このような機序により,COVID-19においては血管内皮障害と微小血栓形成がみられることから,当初thrombotic microangiopathy(TMA)類似の病態も想定された.確かにCOVID-19においても補体の活性化やADAMTS13の低下がみられることは事実であるが,TMAの特徴である血小板減少や溶血の程度は比較的軽く,これらはいずれも炎症に起因する二次的な変化であり,病態の主役は炎症と内皮細胞障害と捉えるのが妥当であろう3).
他にCOVID-19において興味深いのは高リン脂質抗体の出現である.これはCOVID-19では,若年者や基礎疾患がみられない場合においても脳梗塞をはじめとする動脈塞栓例の報告がみられることから,にわかに注目を集めた.しかし実際にループスアンチコアグラントやanti-β2-glycoprotein I抗体の確認は報告されているものの,抗体の種類や量的な考察は不十分であり,実際にどの程度血栓形成に関与しているのかは未だ不明である.

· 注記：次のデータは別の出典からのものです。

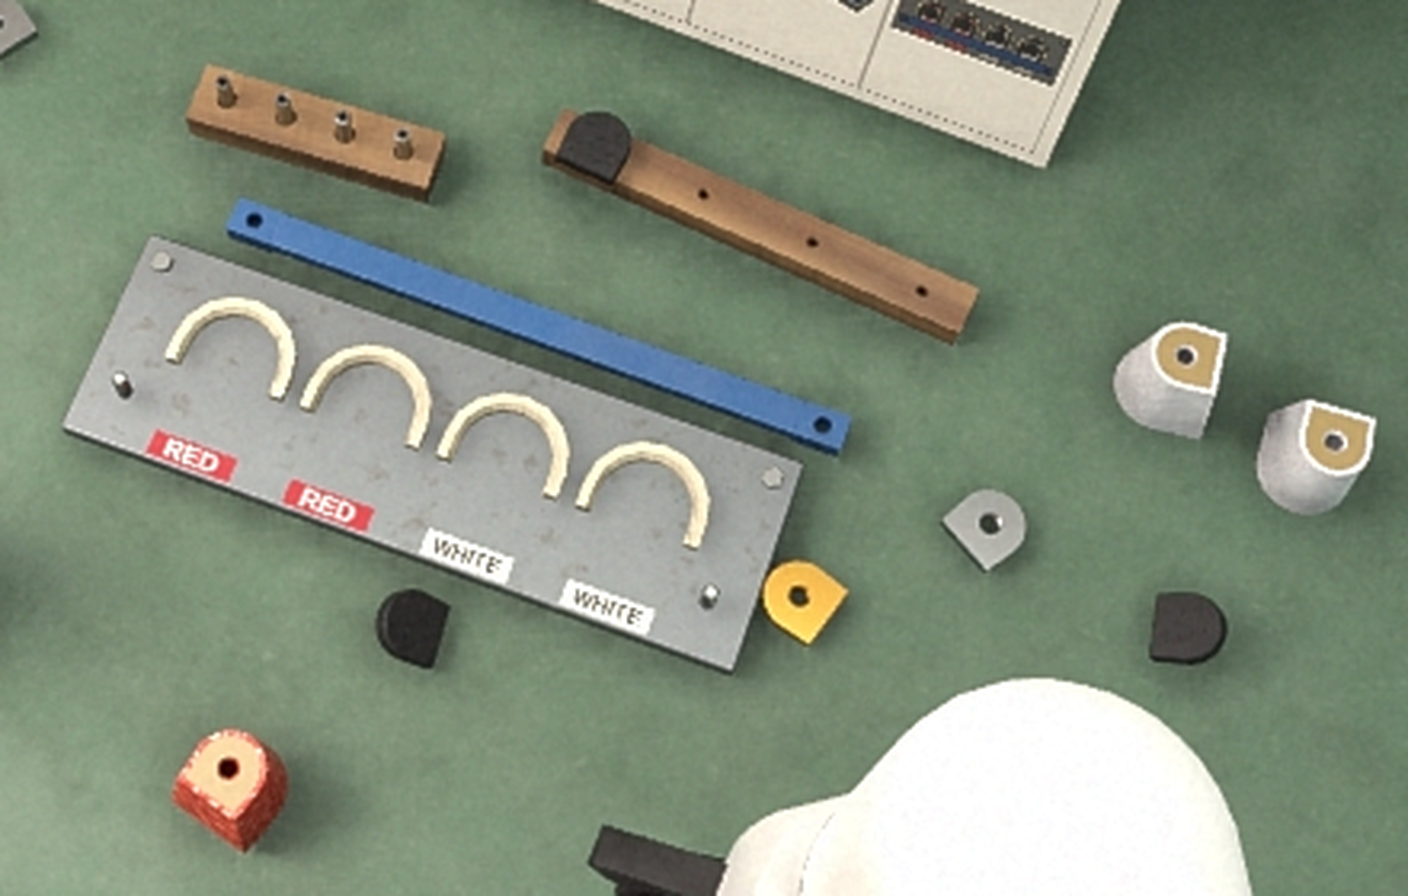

敗血症においても肺塞栓の原因として最も多いのは深部静脈血栓(deep vein thrombosis: DVT)である.COVID-19においてもDVTの高い合併率が広く認知され,その頻度は中等症以下で10%程度,重症になると40%に及ぶとされている.したがってICU管理において下肢や心臓超音波検査の実施が重要な項目となっている.そして入院例においては低分子ヘパリンを用いた血栓予防をルーチンに行うことが国際ガイドラインにおいても推奨されている4).しかしここで注目すべきことは,予防的な抗凝固療法を実施しても肺塞栓症の発生頻度は依然として高いという事実である.COVID-19においてはDVTの塞栓化以外に,肺胞毛細血管内に生じた微小血栓が増大しつつ中枢に進展することで肺塞栓をきたす,in situ thrombosisの頻度が高いことが報告されており,このような肺塞栓は造影CT検査において,しばしば区域枝や亜区域枝以下の肺動脈内血栓として描出される.In situ thrombosisを防ぐためには,単にヘパリンの量を増やすだけの対応では不十分であり,根底にある炎症の制御と血管内皮保護が必要であることは想像に難くない.したがって今後はこのような治療の開発も必要になっていくと思われる.ただし現時点で我々がなすべきことは,肺の微小血栓形成をD-dimerが正常値上限の倍以上に増加するという微妙な変化で察知し,他に臨床症状が乏しくとも積極的に抗凝固療法を実施していくことと考える.
COVID-19は血栓症のハイリスクであり,積極的な予防的抗凝固療法の対象である.それとともにSARS-CoV-2の主たる標的は,肺胞上皮と血管内皮細胞であることを認識してその保護的な治療戦略をとるが必要である.炎症と凝固が病態を進展させる上で両輪となっていることは敗血症性DICと同様であり,この分野で世界をリードしてきた本邦から積極的に情報が発信されることを期待する.